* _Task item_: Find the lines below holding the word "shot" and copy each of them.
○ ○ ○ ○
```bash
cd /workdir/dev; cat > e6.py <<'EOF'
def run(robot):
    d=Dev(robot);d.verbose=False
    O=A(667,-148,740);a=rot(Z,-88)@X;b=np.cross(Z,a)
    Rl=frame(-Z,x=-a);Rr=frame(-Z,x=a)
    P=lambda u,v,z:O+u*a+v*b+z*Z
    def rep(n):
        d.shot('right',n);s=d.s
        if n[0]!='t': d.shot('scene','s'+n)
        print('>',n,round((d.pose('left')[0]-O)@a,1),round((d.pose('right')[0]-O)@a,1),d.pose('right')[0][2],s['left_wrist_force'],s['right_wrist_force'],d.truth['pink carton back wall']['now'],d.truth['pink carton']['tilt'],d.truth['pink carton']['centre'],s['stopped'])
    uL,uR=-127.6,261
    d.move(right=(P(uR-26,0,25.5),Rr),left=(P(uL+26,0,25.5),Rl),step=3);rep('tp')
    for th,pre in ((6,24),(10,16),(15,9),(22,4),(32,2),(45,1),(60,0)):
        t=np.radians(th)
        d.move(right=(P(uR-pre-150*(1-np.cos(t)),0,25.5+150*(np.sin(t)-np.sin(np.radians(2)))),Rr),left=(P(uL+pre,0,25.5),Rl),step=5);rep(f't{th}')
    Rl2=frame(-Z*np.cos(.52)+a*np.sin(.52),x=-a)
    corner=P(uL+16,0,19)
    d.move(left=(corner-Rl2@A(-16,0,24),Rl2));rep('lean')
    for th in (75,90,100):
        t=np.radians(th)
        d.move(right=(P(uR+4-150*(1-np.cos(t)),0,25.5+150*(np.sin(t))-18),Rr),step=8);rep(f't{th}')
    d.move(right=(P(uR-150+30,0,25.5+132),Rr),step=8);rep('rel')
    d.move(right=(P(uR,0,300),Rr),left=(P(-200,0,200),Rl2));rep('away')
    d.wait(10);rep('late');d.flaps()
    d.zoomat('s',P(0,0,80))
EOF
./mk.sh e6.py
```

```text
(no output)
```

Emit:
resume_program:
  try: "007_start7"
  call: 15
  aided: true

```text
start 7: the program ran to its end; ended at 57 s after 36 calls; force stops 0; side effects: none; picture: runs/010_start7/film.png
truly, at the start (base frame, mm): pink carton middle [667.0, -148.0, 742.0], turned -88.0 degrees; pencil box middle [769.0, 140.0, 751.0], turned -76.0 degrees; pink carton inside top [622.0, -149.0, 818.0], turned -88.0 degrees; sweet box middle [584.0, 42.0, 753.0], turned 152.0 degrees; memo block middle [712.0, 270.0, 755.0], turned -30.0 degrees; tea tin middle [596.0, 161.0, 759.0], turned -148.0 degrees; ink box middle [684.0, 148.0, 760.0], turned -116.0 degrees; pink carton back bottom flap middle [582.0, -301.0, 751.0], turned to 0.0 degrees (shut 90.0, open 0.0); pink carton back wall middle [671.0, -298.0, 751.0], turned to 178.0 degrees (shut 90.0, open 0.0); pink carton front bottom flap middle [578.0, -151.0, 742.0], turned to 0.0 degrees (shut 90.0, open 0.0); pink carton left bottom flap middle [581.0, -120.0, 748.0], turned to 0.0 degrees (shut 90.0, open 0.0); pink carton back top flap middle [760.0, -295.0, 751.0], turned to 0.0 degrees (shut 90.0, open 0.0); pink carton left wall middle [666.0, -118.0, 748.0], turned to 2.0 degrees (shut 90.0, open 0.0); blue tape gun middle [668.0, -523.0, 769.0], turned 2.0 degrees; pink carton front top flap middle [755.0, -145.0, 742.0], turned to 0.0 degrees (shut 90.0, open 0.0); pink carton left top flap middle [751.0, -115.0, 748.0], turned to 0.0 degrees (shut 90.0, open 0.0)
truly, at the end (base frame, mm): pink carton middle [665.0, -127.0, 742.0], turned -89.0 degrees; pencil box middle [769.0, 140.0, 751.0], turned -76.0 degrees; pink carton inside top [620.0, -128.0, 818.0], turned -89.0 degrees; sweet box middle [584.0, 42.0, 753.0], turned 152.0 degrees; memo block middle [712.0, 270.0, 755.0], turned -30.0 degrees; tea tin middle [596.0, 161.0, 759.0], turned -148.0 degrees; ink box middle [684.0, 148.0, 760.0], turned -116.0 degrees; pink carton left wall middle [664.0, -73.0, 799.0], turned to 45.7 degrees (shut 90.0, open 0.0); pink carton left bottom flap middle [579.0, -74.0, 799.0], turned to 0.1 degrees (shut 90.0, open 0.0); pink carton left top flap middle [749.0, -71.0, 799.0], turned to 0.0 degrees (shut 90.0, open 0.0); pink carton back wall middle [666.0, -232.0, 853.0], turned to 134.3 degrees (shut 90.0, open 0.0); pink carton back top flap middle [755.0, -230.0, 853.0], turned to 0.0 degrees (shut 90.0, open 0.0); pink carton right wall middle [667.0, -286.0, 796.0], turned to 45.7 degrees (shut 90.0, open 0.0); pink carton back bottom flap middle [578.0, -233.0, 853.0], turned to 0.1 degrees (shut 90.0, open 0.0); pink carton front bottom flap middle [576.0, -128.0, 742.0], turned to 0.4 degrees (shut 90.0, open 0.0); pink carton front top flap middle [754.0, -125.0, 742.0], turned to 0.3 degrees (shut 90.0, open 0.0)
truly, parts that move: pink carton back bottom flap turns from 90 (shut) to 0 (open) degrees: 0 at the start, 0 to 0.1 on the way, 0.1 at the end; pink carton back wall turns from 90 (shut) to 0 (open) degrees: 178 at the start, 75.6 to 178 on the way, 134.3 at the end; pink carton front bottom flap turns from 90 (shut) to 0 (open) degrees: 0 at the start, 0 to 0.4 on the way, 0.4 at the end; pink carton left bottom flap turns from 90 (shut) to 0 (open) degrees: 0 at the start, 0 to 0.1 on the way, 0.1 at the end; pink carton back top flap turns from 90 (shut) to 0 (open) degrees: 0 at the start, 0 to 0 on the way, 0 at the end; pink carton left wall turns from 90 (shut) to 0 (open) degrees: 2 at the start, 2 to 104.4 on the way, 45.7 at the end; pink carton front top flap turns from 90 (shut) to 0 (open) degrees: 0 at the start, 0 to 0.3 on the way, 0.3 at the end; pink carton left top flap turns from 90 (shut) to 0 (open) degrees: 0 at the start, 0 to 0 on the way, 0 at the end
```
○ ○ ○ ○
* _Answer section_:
        d.shot('right',n);s=d.s
        if n[0]!='t': d.shot('scene','s'+n)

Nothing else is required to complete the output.